Glitch inconscient/surdéterminé, l’année 1963 donne forme à un corpus à part entière, mêlant fiction, obsessions, méta et infra-références perceptibles ou non par le visiteur, selon son degré d’affinité avec l’univers de Carl June. On apprend, entre autres, que c’est l’année du décès de son arrière-grand-père maternel, mais aussi de celui du meurtrier Edmond Faucher. Aussi bien le portrait encadré du premier que la photographie réalisée en 1949 par Robert Doisneau présentant le second, en buste, le corps et le visage recouverts de tatouages, circulent dans le système ( SYM ) inn. Telle une bifurcation dans le brainmap de l’artiste, cette oblique entre en résonance avec la mention de la pièce Yellow Diagonal – de 1963 – marquant chez Dan Flavin l’introduction du mouvement contre la stasis. Telle une base de données analogique matérialisant les associations combinatoires Juniennes en cours, ( SYM ) inn, dans la lignée de la musique répétitive, procède par variation de patterns synesthésiques à base de samples de milieux.
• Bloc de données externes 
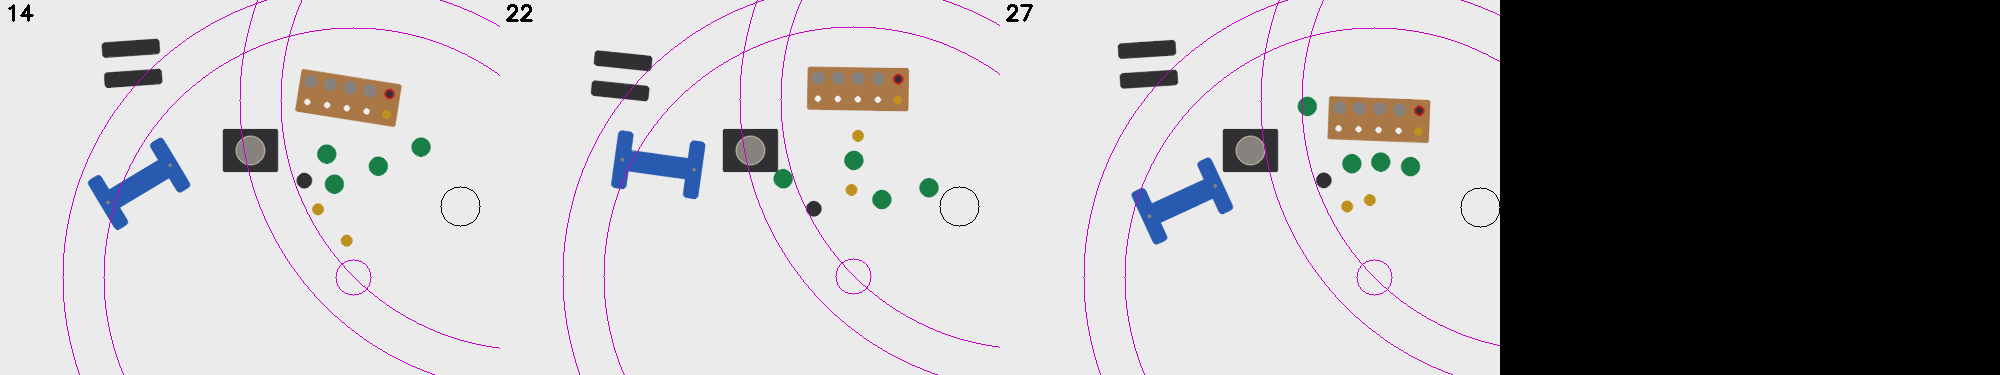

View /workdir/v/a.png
Le coffret réunissant deux séries de 78 contributions clôt ce processus initié il y a huit ans en lui offrant une fin ouverte et énigmatique. La présente édition opère comme une forme de mode d’emploi indiciel du rapport de Carl June à sa démarche créative. En cela, la carte comme élément protocolaire structurant le projet, invite aussitôt à la déstructuration de celui-ci sous forme de jeu. Jeu de cartes, mais aussi jeux de mots – « A la carte », « cartes sur table », « rebattre les cartes » – les errances linguistiques et sémiotiques, chères à l’artiste, peuvent désormais être explorées par ceux et celles qui entreront en contact avec cette nébuleuse portative.